Все неприятности, которые происходили с Молли, воспринимались ею как тяжкие испытания, обрушивающиеся ей на голову и от нее самой не зависящие. Словно какой-то злой демон мстил лично ей. Молли никогда не слушала ничьих советов, не думала, что другие люди могут рассматривать ту же проблему под другим углом. Боги просто избрали ее своей жертвой, безропотной, невинной и беспомощной. Когда Эран была младше. Молли стеснялась своего отношения к жизни, всячески скрывала его, но теперь все это бурно прорвалось наружу. Не будучи требовательной к себе. Молли очень легко, даже свысока критиковала других.
— Говорят, что Энни Мак-Гован делает сыр, в то время как в магазинах его полно. Слышали эту чушь?.. Если ты, Эран, подвяжешь волосы назад, как Валь, ты будешь выглядеть просто уродиной.

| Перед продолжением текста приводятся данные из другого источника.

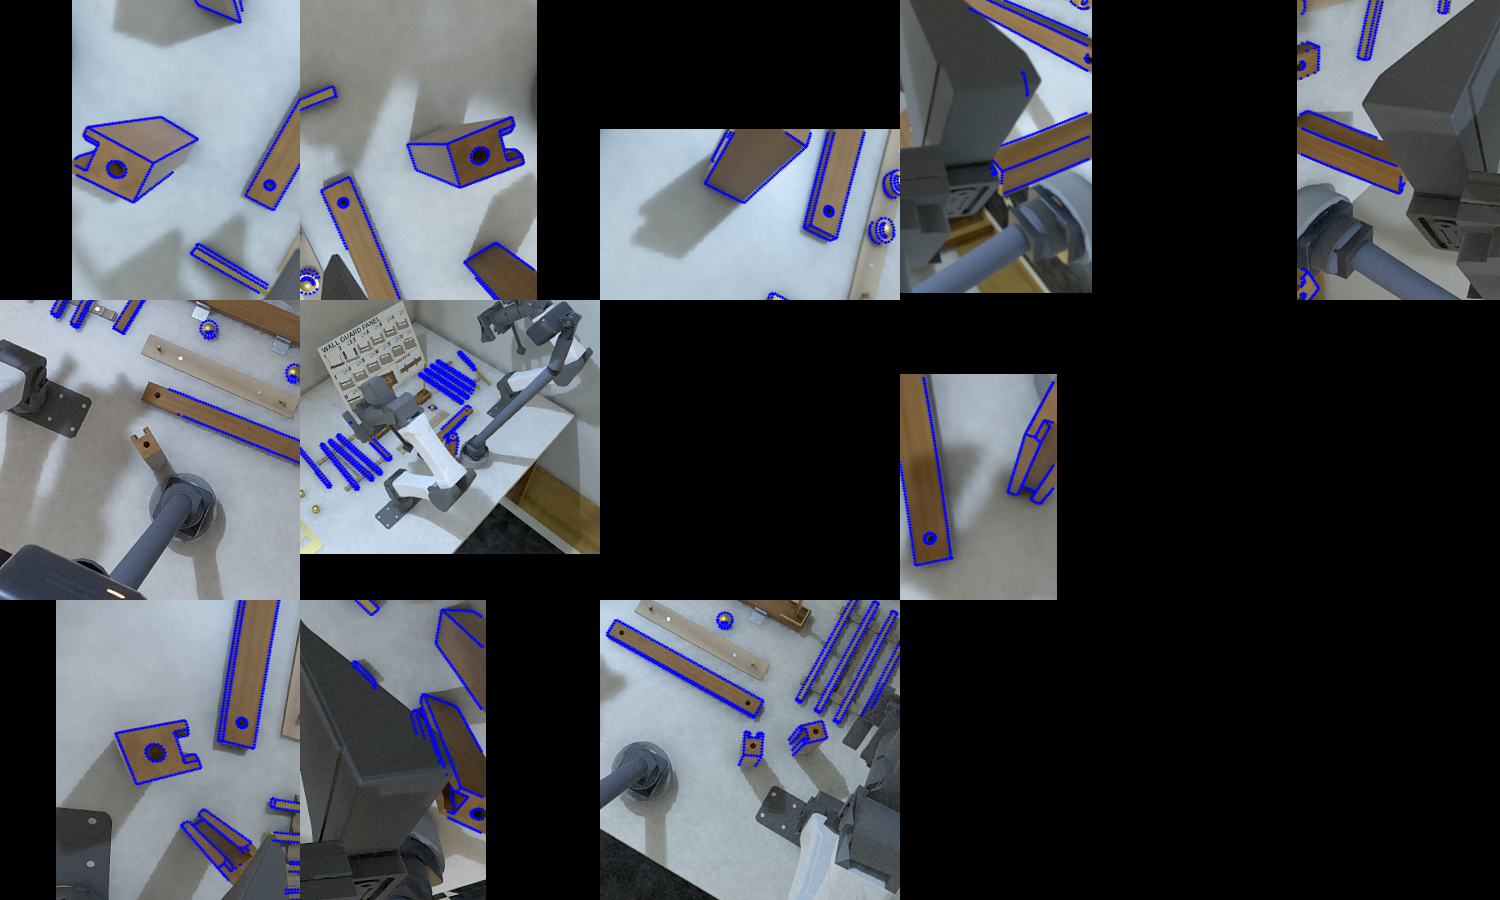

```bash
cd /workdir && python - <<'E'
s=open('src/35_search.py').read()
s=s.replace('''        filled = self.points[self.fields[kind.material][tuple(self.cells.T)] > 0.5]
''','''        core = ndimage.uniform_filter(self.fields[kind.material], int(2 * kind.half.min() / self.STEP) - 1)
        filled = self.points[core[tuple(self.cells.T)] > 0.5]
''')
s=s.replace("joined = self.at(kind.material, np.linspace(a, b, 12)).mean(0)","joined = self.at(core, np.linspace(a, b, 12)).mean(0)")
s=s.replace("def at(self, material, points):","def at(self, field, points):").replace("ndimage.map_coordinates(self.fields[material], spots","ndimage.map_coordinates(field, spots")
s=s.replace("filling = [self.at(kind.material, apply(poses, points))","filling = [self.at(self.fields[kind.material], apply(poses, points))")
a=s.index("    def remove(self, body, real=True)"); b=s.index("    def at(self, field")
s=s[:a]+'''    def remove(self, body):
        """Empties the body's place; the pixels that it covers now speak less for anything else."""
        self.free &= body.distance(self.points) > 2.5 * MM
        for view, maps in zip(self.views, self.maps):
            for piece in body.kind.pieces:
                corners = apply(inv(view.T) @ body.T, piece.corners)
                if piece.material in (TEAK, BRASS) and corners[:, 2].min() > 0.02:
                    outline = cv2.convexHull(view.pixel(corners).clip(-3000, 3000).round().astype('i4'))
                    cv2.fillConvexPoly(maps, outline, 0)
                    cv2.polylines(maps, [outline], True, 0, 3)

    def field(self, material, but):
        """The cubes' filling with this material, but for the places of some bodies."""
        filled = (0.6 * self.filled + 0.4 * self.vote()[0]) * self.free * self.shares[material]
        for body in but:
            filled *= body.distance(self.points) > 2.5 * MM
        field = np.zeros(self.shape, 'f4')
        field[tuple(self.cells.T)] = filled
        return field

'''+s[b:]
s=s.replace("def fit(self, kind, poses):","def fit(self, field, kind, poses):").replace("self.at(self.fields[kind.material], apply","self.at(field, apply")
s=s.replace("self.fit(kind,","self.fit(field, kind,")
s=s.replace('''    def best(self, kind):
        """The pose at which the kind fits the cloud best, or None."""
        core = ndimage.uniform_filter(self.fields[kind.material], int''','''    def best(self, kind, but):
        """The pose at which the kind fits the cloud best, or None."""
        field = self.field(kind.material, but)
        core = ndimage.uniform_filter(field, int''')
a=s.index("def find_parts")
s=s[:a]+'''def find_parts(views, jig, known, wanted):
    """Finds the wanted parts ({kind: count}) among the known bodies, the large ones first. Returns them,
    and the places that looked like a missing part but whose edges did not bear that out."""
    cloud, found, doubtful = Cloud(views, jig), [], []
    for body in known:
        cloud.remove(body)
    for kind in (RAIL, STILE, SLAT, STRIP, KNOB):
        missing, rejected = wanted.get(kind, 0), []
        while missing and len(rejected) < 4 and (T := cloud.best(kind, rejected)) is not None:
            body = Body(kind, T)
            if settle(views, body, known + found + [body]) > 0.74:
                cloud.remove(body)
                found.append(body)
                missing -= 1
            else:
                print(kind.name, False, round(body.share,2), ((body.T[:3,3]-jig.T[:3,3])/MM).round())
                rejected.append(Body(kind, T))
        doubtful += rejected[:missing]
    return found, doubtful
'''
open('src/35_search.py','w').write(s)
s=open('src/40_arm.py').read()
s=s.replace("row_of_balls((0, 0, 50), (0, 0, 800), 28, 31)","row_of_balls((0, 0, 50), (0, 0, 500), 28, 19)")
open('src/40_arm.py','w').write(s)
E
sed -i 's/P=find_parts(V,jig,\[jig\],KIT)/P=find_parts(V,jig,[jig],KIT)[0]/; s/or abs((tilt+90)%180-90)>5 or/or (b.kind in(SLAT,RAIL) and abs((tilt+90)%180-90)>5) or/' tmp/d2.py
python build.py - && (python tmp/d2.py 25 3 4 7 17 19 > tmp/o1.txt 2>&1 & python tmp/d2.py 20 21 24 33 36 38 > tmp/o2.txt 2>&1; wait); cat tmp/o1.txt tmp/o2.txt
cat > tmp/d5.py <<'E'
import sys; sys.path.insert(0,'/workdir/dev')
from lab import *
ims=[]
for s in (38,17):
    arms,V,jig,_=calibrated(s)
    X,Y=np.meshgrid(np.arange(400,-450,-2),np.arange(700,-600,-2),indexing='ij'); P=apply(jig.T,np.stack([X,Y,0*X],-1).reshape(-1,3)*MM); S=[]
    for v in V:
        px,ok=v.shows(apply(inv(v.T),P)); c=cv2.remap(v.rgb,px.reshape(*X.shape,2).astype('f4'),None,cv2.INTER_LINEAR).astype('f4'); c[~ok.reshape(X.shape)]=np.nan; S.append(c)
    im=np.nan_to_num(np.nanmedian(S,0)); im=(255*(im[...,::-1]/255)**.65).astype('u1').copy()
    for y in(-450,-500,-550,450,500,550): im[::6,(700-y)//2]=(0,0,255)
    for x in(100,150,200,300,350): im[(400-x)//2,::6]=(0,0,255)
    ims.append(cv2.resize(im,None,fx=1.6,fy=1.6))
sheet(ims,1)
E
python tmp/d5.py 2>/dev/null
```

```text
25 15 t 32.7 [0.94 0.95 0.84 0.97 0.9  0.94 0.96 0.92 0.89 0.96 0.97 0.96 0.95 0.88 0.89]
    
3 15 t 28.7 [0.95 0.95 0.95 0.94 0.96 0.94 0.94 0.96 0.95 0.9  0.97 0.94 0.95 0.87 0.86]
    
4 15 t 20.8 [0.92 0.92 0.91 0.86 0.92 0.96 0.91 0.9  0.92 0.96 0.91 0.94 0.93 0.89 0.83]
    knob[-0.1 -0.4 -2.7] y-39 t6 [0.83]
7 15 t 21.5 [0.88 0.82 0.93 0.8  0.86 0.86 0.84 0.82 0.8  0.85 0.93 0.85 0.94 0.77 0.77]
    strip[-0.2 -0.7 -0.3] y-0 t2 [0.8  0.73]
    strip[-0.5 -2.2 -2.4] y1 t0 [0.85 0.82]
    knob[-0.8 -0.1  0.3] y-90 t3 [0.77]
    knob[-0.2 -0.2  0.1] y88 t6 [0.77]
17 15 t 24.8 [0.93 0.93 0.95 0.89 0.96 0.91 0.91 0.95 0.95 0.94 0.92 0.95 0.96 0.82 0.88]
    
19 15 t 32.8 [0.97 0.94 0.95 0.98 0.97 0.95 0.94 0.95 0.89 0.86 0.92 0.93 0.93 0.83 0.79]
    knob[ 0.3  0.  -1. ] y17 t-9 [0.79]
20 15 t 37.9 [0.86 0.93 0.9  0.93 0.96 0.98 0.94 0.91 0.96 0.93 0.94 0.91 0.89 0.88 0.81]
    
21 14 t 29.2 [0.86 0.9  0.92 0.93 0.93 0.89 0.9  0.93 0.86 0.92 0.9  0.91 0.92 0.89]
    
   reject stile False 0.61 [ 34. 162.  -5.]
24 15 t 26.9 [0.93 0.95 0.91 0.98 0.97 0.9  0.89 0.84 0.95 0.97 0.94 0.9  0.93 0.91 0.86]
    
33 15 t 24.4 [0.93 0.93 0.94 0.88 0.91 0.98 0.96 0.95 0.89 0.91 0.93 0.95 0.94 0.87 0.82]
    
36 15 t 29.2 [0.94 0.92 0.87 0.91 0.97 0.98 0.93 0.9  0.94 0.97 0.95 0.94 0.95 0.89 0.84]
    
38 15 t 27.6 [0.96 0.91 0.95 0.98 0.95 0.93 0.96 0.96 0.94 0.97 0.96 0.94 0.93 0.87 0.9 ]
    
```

Эран привыкла обращаться за советом к отцу. И если Конор не любил много говорить или просто не мог ничего умного посоветовать, то, по крайней мере, он слушал. Аймир слушала совсем иначе, специально подчеркивая острые углы проблемы, заставляя Эран поразмышлять саму. Даже теперь, когда Эран смотрела на нее, на Аймир словно была невидимая защитная мантия, поддерживающая ее авторитет, ту дистанцию, которая была между ними в школе. Ничего не утаивая от девушки. Аймир позволяла Эран взглянуть на свою личную жизнь, увидеть суть ее взаимной любви с мужем. Например, когда она подносила Дэну бокал вина, а он принимал его, словно один игрок команды принимал мяч у другого — без осуждения и излишнего подчеркивания своих вкусов, просто как нечто естественное.
— Пора продолжить? — улыбнулся Дэниэл.
Эран с интересом наблюдала, как Дэн высыпал в кипящую кастрюлю что-то из пакета, который принес с собой. Хотел ли он в действительности помочь готовить? И что это были за длинные штуковины?